Роман поднимает голову, и что-то шепчет. Талия не разобрала, что именно, да и неуверенно, что теперь хочет знать. Она вся словно онемела, и потерялась, без знания, что делать и что говорить. Роман замечает ее случайно, в отражение зеркало, а она видит его испачканное кровью лицо, вскрикивает, но тут же прикрывает рот рукой. Плачет, потому что больше не может сдержать слезы.

Роман резко разворачивается, смотря на девушку, которая вжалась в дверной косяк и рыдает, заглушая звук ладонью. Он растерян, она ― испугана. Он тяжело дышит и проводит рукой по волосам.

― Талия. ― выдыхает Годфри, и делает шаг навстречу к ней, она отшатывается. Точнее, отшатнулась бы, не будь позади нее дверного косяка, в который она врезается спиной. Роман понимает, что ей больно, но в данный момент она этого не чувствует. На спине наверняка останется синяк.

Он щурит глаза, делает несколько шагов к ней, но останавливается. Останавливается, потому что в сбитом, испуганном шепоте девушки явственно слышит «Не подходи».

― Талия, это… ― Роман не находит простого объяснения, да и все это ― со всем не просто. Но впервые за это время Талия слышит в его голосе что-то другое. Что? Страх? Она с трудом сглатывает и пытается обдумать, что хочет сказать.

― Что ты?

― Я упырь, Талия. ― признается Годфри, хотя он готов вывернуть себя наизнанку, лишь бы не видеть покрасневших и до сих пор слезившихся черных глаз. Талия всхлипывает, делает глубокий вдох, стараясь успокоиться и вести полноценную беседу.

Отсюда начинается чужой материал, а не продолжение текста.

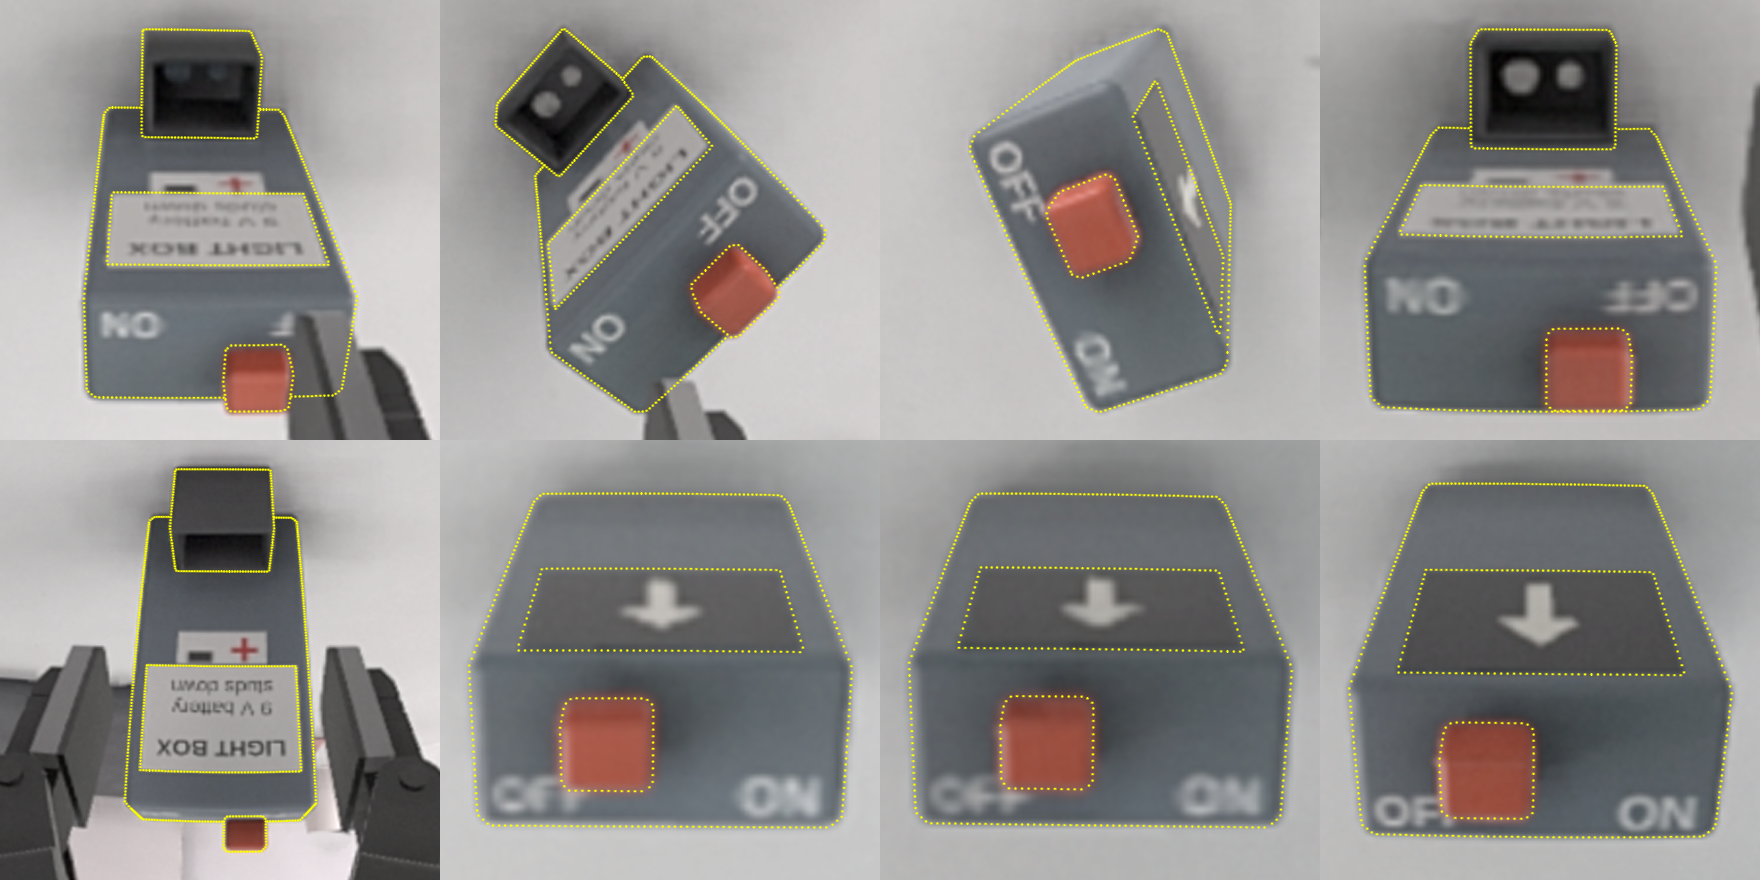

Бледные губы, длинные волосы и заплаканные глаза — Годфри сходит с ума. Потерянный взгляд, сожаление — Талия осознаёт, что происходит. Внутри все ломано-переломано, ненависть переполняет, но она тут же успокаивается. Она смотрит на него потерянно, пусто и стеклянно. Под рёбрами каллиграфически выведено его имя, избавиться никак.

Роман Годфри тщательно пытался скрыть от своей девушки то, чем он является, но его план потерпел провал. И парня снова затопило то чувство отчаянья и страха, которое он испытал, увидев ее на том складе: он боялся ее потерять.

Они ведут сухой, конструктивный диалог, хотя оба переполнены эмоциями.

― Зачем ты мне врал?

― Я не мог тебе сказать кто я.

― Почему?

― Ты бы ушла от меня и не вернулась.

― Почему ты так легко говоришь за меня?

― Потому что я знаю, что… таких как я не любят. Их ненавидят и хотят убить.

― Но у меня получилось!

― Потому что я не рассказал тебе о том, кем я являюсь на самом деле.

― Но тебе стоило попытаться, правда? Я ведь была обязана знать. Чтобы все было по-честному…между нами.

― Ну видишь, теперь ты все знаешь. Я монстр, Талия, это верно. Но…

― Роман, я уже не уверена в том, хочу ли я тебя слушать.

Роман делает шаг к Талии.

― Талия!

Девушка делает зеркальный шаг назад.

― Оставь меня.

И тогда Роман был действительно близок к тому, чтобы навсегда потерять ее ― родную и чертовски любимую уже тогда.

Сейчас

Холодный осенний вечер. Уличный ветер ураганом крутит опавшие листья, срывая все новые с пожелтевших деревьев. Стройные фонари, одиноко освещающие узенькую улочку, ведущую вдоль аккуратных кирпичных домиков. Роман ждет. Он стоит в парке, смотря на лавочки и ждет. И все еще не может ответить на один простой вопрос: он свернет Талии шею или обнимет? Оба варианта довольно заманчивы, и оба варианты она позволит с собой сделать.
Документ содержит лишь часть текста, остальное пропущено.